Follicular (Pre-Ovulatory) Phase
The pituitary gland begins releasing FSH (Follicle Stimulating Hormone). This primes the ovary to start maturing its follicles, the individual part of the ovary that releases the eggs. During this phase, several follicles actually develop at once, on both ovaries, but only one follicle will mature and release an egg in most normal circumstances. Estradiol (estrogen) is released by the ovaries during this time, and aids in the building of the endometrial lining of the uterus.

Ovulatory Phase
As estrogen levels peak, it triggers the release of LH (Lutenizing Hormone) by the pituitary gland. Of all the developing follicles, one will mature and burst, releasing the egg. It is currently unknown how the body determines which of these follicles on which ovary will release an egg. The ruptured follicle then becomes the corpus luteum (Latin for "yellow body"), and begins to release progesterone.

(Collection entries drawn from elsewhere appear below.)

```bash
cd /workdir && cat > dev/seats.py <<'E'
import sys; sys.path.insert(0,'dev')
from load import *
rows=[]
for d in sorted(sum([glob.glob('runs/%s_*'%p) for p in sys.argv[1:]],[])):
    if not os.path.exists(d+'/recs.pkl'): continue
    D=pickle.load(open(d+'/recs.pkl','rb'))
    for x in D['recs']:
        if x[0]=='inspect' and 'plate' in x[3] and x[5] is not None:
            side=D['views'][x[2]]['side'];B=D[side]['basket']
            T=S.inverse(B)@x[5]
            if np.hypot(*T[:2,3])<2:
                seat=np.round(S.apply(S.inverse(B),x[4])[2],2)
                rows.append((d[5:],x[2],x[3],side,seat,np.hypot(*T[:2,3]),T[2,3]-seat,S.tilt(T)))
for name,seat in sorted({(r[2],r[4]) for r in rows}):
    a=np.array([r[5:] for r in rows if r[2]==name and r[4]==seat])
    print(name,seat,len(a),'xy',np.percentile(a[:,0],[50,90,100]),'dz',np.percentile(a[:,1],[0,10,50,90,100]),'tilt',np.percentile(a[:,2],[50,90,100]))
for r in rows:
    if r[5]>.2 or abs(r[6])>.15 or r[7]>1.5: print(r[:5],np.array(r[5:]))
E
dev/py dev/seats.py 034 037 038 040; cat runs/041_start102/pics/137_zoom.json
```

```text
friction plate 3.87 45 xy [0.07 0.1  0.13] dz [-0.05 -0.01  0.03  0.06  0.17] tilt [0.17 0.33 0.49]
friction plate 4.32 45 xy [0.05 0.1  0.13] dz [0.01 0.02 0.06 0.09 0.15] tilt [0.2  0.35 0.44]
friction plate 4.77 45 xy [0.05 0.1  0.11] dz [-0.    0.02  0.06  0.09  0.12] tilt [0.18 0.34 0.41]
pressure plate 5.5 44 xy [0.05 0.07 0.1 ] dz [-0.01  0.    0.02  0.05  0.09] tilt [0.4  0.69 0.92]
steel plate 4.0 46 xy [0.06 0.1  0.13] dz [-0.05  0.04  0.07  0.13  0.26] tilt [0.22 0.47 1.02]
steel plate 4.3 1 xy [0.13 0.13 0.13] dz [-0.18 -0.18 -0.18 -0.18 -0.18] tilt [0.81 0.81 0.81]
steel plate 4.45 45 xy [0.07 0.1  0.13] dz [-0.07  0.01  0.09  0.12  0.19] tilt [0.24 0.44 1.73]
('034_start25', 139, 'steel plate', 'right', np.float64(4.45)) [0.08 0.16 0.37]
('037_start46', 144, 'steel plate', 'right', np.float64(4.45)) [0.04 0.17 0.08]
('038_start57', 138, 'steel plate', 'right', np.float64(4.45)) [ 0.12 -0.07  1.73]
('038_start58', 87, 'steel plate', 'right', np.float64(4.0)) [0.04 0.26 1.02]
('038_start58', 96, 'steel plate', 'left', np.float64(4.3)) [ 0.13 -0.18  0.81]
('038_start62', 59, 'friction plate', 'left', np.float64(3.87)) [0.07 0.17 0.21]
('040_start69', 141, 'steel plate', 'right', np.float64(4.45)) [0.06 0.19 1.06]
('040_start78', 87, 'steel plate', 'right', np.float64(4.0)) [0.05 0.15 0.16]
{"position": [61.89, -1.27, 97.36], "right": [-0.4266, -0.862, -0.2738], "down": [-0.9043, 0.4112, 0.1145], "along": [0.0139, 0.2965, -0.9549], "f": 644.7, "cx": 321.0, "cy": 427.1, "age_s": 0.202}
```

Progesterone is a heat-releasing hormone, and causes a woman's BBT (Basal Body Temperature) to rise. It's also responsible for hot flashes. Progesterone is essential to ensuring implantation of the fertilized egg and to sustain pregnancy. If the egg is fertilized, it will take about 7-10 days to implant in the uterus. Once implanted, the fertilized egg will begin to release the hormone hGC (Human Chorionic Gonadotropin). This is the hormone that POAS HPTs (pee-on-a-stick home pregnancy tests) are designed to detect. The corpus luteum will continue to release progesterone, until the placenta develops and takes over progesterone production for the duration of the pregnancy.

Luteal Phase
If the egg is not fertilized, the corpus luteum will begin to disintergrate, and thus, decrease the amount of progesterone released. The drop in progesterone causes a second rise in estrogen, which then triggers the uterus to shed the endometrium, inducing a woman's menses. And then it starts all over again.

What does this all mean for me?
Well, my remaining ovary isn't working anymore for some presently unknown reason, so NONE of this is happening in my body right now.